報道されない米攻撃部隊のアジア集結。中ロ沈黙で窮地の北朝鮮

 

そしてさらに恐ろしい作戦が、21日にトランプ大統領がTwitterで発言した「第3回目の会談開催の可能性」です。私自身は、今回の首脳会談が最後のチャンスであると考えていますが、第3回目の可能性をテーブルに挙げておくことで、アメリカが満足する結果が得られるまで、延々と会談は続けられ、それまでは対北朝鮮制裁の締め付けは緩めないというメッセージであると考えられます。

そして、報道されない現状として、アメリカの攻撃部隊がアジアに集結してきているという事態もあります。これは、第2回首脳会談の結果次第では、アメリカは対北朝鮮攻撃に踏み切るぞ!という無言のプレッシャーでしょう。つまり、表向きに伝えられているよりも、米朝間の関係をめぐる緊張感は思いのほか高まっているということになります。

そして、その緊張感は、北朝鮮側に立っている中国やロシアの動きを封じ込める役割も果たしています。両国とも米国が北朝鮮を攻撃するという事態は最悪のシナリオとなり、さらに朝鮮戦争時と違い、とても迎え撃つことはできないため、27日までは両国とも沈黙を保っています。同時に考え得る混乱に備え、すでに中朝国境やロシア・北朝鮮国境付近には、北朝鮮からの難民の流入を阻止するために軍隊が配備されています。つまり、北朝鮮は実際には孤立しているとも言えます。

しかし、その孤立を和らげているのが、文大統領率いる韓国政府です。国連安全保障理事会で合意された対北朝鮮制裁の内容に公然と違反して、包囲網を破っていますし、同盟国であるはずの日米両国をあの手この手で激怒させて、意図的に長年の友人を遠ざける戦略を取っています。

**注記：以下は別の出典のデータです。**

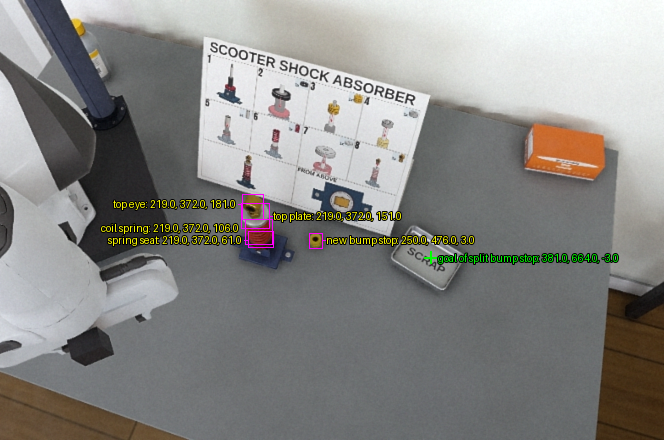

その反面、北朝鮮との融和をどんどん進め、もしかしたら朝鮮半島の統一は近いのではないか、との幻覚を抱かせる効果も出ています。

それを演出しているのは、中国です。日米韓の同盟は長年、中国にとってはとても目障りな存在でしたが、このところ韓国が日米に反抗するようになり、同盟の基盤が崩れ去る中、中国にとっては国家安全保障上の懸念が薄まってきています。北東アジア地域における覇権を握るために、北朝鮮を通じて韓国に働きかけを行い、日米の影響力を削ごうとする願いが見え隠れしているように思います。

もし、米国が従来通りに北朝鮮への攻撃を躊躇ってくれるのであれば、中国の思惑通りに進みますが、仮にトランプ大統領が攻撃にゴーサインを出してしまったら、中国は究極の選択を迫られることになります。それは、あくまでも北朝鮮の後ろ盾としてアメリカへの対抗姿勢を貫くか、もしくは、北朝鮮・韓国を見捨てて自らの安全保障・存続を選ぶかの2択です。普通に考えると後者を選択するでしょうが、今、それが許されるための手はずを整えているように思います。